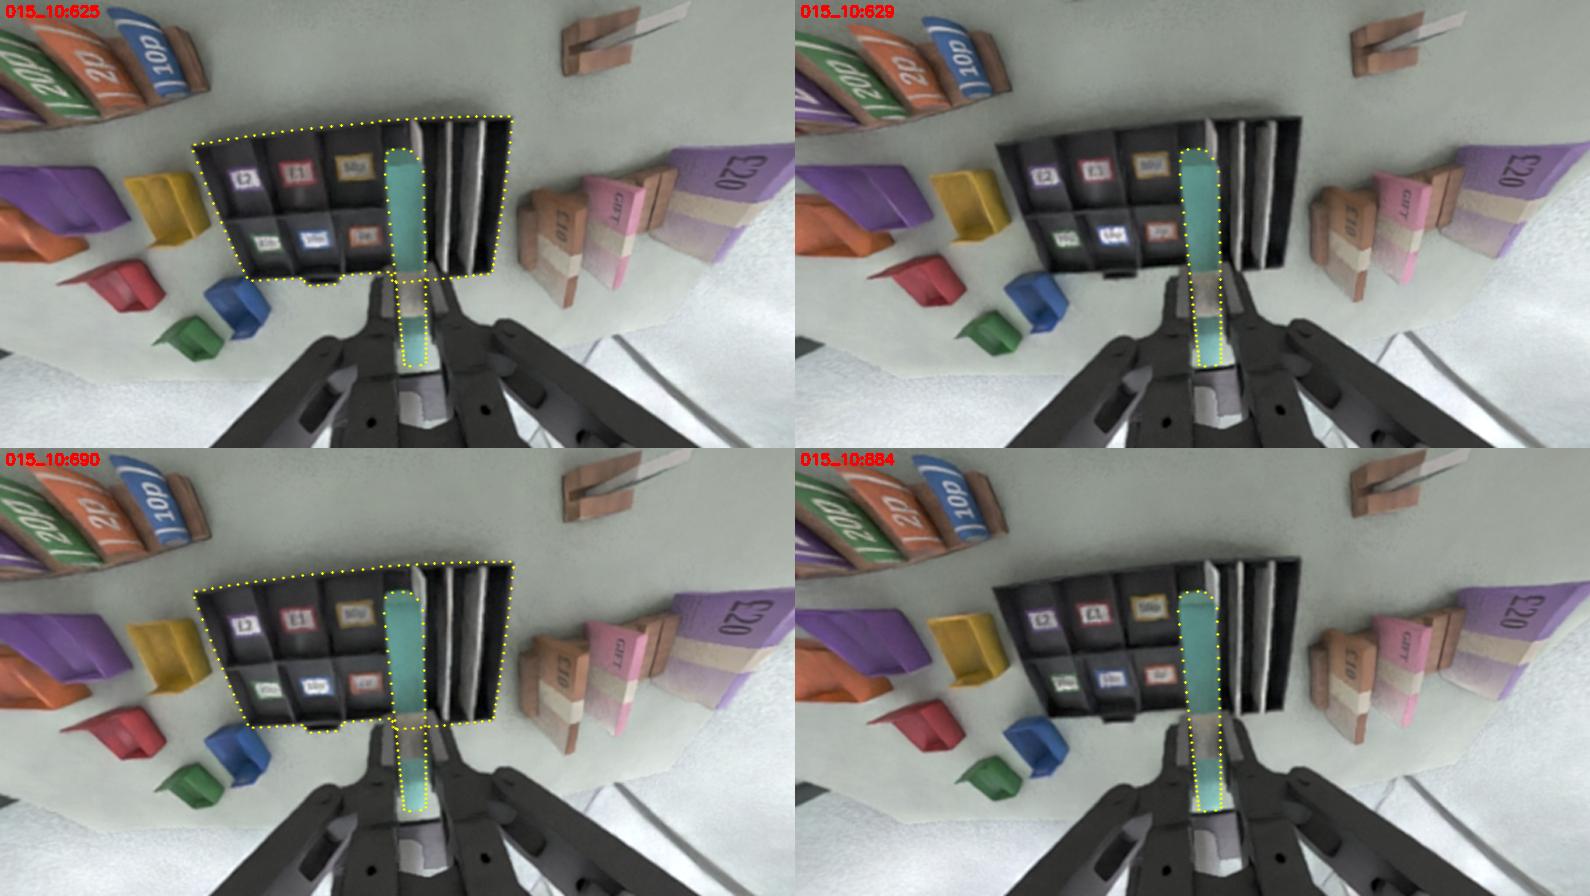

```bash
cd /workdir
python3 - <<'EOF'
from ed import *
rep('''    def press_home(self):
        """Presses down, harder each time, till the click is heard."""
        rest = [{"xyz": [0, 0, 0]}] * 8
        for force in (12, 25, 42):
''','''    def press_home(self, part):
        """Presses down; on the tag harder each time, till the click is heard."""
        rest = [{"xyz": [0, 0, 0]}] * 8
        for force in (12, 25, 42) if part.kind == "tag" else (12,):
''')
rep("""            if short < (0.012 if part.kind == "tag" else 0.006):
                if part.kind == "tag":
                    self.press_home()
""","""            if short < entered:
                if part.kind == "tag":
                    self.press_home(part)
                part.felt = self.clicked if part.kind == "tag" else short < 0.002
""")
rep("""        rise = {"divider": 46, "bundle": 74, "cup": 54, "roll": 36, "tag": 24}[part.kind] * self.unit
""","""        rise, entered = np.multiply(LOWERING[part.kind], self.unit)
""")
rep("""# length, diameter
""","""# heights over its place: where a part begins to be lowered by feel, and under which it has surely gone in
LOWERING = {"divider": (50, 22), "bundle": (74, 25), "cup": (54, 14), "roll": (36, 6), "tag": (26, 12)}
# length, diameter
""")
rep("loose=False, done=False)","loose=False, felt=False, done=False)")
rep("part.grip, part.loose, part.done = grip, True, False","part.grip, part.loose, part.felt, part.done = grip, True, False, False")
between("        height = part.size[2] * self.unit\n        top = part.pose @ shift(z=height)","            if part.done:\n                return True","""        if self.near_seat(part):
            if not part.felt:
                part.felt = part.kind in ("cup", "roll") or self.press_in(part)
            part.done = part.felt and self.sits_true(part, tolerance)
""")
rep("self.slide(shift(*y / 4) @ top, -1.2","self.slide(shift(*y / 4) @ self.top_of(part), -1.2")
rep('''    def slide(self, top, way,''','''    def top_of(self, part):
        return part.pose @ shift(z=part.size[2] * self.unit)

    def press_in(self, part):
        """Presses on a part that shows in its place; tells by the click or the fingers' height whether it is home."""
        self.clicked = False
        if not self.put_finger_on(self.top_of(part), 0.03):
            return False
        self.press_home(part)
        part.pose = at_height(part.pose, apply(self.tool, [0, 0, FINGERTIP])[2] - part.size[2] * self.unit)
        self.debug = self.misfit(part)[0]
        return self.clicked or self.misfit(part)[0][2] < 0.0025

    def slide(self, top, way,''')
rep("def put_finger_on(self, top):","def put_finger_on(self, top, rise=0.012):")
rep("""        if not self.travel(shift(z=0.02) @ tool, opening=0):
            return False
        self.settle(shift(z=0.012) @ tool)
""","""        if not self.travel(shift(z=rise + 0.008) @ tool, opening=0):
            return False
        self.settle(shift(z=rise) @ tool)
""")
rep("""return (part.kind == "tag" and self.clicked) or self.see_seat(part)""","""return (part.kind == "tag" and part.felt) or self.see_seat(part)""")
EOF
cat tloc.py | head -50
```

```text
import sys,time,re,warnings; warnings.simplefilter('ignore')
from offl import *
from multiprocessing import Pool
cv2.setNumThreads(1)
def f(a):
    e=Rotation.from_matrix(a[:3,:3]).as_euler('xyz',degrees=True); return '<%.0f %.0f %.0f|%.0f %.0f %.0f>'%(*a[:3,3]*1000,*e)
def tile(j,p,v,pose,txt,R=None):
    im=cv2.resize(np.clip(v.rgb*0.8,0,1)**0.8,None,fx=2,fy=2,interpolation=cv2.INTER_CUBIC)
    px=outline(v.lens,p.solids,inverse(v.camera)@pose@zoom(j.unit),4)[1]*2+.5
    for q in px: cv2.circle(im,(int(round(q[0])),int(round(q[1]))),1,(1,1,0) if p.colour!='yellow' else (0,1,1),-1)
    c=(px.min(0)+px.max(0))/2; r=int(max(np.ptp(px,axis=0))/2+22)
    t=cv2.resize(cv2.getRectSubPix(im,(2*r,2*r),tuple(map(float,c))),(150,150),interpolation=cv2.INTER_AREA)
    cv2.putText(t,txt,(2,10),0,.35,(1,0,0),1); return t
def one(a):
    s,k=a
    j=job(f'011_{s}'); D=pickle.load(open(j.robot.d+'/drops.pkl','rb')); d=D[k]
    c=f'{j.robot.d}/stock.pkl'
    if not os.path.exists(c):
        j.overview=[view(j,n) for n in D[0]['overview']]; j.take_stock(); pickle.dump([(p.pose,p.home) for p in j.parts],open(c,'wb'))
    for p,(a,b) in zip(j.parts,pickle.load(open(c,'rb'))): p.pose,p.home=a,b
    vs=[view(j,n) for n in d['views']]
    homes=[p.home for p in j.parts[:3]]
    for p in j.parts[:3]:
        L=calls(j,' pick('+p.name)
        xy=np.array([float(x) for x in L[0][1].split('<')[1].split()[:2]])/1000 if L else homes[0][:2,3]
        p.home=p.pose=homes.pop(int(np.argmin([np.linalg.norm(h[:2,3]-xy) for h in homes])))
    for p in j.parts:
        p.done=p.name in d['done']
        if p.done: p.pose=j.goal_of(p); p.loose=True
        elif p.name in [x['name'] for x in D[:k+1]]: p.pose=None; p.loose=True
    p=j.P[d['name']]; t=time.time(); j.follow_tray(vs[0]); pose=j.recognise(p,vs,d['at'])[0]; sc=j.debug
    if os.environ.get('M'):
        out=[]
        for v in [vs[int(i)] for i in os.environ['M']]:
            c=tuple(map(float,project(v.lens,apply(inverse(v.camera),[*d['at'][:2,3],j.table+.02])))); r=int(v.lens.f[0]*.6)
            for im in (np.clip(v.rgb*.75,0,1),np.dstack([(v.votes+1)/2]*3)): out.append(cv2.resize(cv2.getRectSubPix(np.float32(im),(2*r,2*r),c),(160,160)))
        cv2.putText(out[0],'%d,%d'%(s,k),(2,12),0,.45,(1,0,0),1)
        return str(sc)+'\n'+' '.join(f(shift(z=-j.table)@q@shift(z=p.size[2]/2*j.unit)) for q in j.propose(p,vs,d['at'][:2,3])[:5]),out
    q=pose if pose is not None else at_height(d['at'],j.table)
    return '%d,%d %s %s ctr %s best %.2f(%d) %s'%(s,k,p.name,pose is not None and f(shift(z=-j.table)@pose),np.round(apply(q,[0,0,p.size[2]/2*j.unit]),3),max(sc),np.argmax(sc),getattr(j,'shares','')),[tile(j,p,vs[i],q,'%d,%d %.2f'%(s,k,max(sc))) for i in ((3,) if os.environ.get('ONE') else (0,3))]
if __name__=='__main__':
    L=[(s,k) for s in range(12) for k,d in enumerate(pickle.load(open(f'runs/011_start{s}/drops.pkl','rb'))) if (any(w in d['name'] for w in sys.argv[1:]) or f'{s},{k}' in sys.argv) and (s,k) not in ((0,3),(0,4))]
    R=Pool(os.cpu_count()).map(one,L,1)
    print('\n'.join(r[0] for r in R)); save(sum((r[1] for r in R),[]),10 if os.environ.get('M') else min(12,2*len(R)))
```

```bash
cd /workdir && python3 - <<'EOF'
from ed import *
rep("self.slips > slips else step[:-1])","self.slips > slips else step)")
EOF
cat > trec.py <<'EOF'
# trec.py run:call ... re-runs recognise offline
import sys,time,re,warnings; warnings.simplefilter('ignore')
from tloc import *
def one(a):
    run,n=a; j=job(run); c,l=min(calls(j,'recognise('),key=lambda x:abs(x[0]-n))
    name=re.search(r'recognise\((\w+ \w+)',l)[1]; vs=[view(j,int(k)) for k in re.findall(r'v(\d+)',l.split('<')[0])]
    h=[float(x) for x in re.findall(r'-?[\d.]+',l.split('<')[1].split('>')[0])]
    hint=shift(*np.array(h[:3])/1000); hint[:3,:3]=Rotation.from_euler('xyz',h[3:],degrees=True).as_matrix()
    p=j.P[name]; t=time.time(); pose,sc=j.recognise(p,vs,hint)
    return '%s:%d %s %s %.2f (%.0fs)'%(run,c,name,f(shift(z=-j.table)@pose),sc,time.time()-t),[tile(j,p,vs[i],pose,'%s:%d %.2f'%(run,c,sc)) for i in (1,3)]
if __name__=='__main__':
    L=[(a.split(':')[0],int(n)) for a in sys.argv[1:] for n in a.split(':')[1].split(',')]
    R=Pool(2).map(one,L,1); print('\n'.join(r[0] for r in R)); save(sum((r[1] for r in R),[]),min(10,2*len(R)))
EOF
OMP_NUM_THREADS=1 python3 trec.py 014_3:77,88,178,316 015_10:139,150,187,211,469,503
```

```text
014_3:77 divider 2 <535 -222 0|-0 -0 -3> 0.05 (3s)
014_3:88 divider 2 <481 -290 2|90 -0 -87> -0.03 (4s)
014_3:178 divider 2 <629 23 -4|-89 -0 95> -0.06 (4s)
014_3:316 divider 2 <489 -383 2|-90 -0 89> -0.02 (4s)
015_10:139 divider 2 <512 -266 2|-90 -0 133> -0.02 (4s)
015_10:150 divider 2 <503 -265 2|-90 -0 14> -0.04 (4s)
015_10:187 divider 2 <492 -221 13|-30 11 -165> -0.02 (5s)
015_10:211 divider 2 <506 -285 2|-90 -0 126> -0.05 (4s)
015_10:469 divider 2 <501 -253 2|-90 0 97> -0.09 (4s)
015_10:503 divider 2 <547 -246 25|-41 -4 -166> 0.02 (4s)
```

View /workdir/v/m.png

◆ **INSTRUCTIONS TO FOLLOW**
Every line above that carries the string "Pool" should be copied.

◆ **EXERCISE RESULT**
from multiprocessing import Pool
    R=Pool(os.cpu_count()).map(one,L,1)
    R=Pool(2).map(one,L,1); print('\n'.join(r[0] for r in R)); save(sum((r[1] for r in R),[]),min(10,2*len(R)))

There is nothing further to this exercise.